The third problem with the RMA is that it does not give councils the tools they need to manage environmental problems.

Resource consents are simply not fit for purpose for managing environmental impacts which often occur at the catchment level.

Managing issues like water take from rivers or nutrient loads in catchments one consent at a time has turned into a disaster. Consents don’t allow for scarce and precious resources including water  to find their best use. Consents encourage hoarding behaviour and re-consenting risk for businesses deters investment. 

Without a toolkit to manage catchment-level effects properly, councils have defaulted to using resource consents. 

What does all this mean for the replacement RMA system? I take many lessons from the RMA experience. Here are four that will guide my thinking as we move forward.

First, we have to be clear about what resource management is for. Plans and consents are important but they should not run economies, or manage competition, or trade off social, cultural, economic and environmental outcomes. The system can be simpler if it is targeted.

Second, the replacement system must have solutions that are back-to-back with the problems they solve. Catchment-level problems should be managed by catchment-level solutions, for example. The overarching principle is that problems and solutions need to be well connected.

Third, we should only direct resource management instruments including plans and resource consents at the problems they are best placed to solve. If our goal is to maximise the welfare of current and future generations of people, then property rights, covenants, contracts and dedicated legislation all have a role to play. We must reconsider where boundary between resource management and those other mechanisms should sit. 

Finally, the new system needs a purpose statement that is consistent with human welfare. That means equal protection for the right to access to housing and other basic human needs alongside environmental protection. Both are essential and both will be protected.

Land use within environmental limits will be permitted.

I believe that with clear rules, the replacement RMA system can deliver economic growth and better environmental outcomes.

In terms of the new legislation, I favour clearly separating urban and spatial planning from environmental protection, possibly through separate legislation for each of these functions. 

Our new regime will have the enjoyment of property rights as its guiding principle and of course it will include a commitment to uphold Treaty of Waitangi settlements and other arrangements.

We will be establishing an Expert Ministerial Advisory Group to flesh out the detail of the new regime. There is a lot of work to do. 

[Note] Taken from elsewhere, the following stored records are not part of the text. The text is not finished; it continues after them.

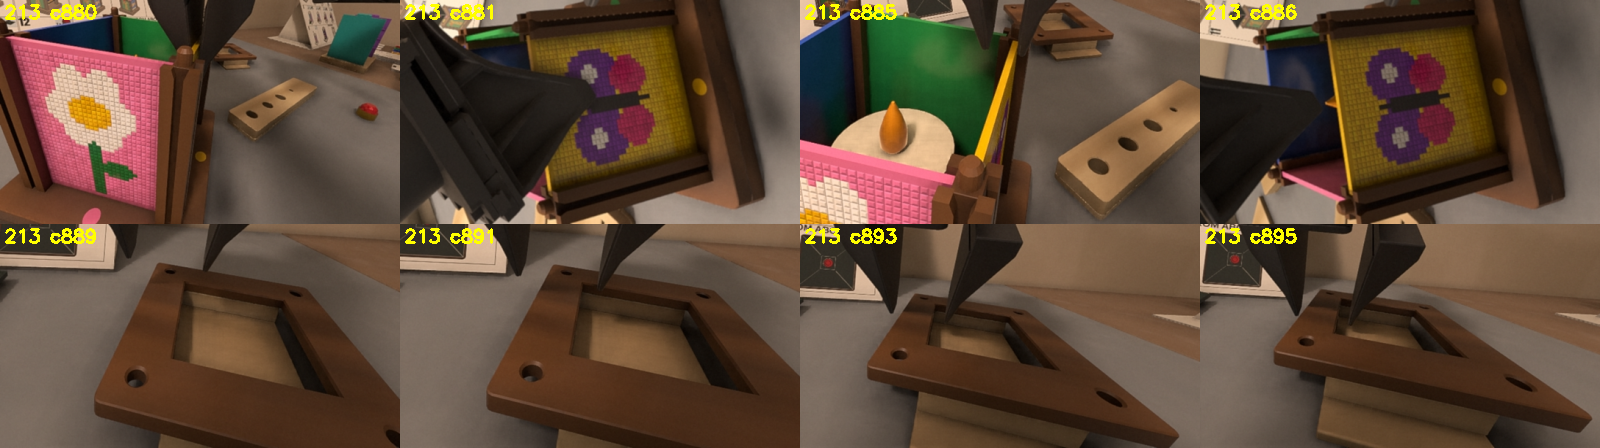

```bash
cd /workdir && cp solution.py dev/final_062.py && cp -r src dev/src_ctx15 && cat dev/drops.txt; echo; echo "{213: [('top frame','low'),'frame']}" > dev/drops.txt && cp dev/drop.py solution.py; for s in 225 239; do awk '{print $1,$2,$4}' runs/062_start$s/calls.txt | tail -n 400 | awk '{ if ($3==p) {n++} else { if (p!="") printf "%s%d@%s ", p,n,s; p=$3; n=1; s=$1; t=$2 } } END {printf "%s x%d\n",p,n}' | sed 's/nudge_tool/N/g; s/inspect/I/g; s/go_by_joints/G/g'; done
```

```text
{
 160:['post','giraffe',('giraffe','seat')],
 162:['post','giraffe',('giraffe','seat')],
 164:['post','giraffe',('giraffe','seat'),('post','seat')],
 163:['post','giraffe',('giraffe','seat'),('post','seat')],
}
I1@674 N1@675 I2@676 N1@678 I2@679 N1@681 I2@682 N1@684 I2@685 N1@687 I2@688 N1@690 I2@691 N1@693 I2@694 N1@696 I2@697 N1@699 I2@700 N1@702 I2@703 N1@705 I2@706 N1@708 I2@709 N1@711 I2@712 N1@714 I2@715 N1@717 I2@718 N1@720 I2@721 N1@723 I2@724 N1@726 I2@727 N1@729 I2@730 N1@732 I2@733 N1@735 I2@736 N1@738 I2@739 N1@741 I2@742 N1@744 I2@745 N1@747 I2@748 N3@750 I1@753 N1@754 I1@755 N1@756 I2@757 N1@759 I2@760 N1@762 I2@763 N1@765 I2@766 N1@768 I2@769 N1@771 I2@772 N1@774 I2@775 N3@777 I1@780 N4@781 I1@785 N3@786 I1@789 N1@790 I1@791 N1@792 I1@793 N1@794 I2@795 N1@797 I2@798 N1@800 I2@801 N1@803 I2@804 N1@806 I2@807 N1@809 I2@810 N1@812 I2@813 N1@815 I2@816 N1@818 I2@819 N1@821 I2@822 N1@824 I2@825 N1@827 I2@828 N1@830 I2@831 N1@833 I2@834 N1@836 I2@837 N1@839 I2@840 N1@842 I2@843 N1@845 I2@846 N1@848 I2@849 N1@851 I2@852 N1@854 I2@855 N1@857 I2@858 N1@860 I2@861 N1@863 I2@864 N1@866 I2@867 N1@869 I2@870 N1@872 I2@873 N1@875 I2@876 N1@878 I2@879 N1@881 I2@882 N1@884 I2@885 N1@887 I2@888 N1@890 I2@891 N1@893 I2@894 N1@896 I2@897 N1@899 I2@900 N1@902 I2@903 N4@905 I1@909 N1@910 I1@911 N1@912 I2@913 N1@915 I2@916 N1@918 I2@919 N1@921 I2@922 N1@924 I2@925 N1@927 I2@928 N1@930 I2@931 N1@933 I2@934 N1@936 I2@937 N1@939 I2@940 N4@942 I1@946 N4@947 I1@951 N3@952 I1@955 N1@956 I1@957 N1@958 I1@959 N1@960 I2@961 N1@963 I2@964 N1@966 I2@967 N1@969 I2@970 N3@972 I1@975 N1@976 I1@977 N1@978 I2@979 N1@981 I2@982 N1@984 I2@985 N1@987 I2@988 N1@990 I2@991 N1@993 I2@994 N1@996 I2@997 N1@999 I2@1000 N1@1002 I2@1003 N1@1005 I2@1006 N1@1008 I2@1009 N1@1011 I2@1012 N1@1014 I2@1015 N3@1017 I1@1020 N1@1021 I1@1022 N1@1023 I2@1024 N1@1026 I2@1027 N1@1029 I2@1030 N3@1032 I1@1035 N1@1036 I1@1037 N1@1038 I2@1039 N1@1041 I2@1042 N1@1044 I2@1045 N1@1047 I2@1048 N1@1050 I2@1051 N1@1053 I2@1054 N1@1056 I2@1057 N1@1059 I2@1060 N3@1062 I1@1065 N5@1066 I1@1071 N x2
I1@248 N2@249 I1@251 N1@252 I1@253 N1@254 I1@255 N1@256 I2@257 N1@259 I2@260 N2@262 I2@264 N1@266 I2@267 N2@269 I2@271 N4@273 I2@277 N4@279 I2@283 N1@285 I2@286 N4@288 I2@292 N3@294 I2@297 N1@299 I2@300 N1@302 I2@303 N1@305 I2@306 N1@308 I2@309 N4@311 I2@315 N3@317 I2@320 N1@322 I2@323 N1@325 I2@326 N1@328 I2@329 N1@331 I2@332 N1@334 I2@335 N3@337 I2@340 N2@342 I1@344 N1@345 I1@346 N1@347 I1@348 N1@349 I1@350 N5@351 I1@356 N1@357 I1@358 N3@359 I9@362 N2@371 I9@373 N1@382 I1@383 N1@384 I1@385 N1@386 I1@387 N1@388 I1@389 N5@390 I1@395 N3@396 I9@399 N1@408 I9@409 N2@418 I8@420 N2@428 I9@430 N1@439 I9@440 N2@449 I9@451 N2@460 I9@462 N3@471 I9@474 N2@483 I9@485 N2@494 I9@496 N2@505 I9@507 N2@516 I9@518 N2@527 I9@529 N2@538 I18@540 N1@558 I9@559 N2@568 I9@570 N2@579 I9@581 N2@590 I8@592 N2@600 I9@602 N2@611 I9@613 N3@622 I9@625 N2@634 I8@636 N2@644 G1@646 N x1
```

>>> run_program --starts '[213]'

The first step is for Cabinet to decide on and agree on the core design principles for phase three. I’ve outlined some considerations for that today.  The Expert Group will do the heavy lifting alongside MfE and other agencies.

My aim is to get a Bill – or Bills – introduced into Parliament in mid-2025 and passed into law by the end of 2025. I realise that’s ambitious but I don’t want a repeat of the Randerson Review debacle and more wasted time and money.

I also want your input into this process. You are the experts and there will be plenty of opportunities to contribute. I look forward to your feedback and to discussing your ideas and mine.

Conclusion

Thank you for the opportunity to speak with you today and I’m really look forward to meeting more of you in person as the days and months go by.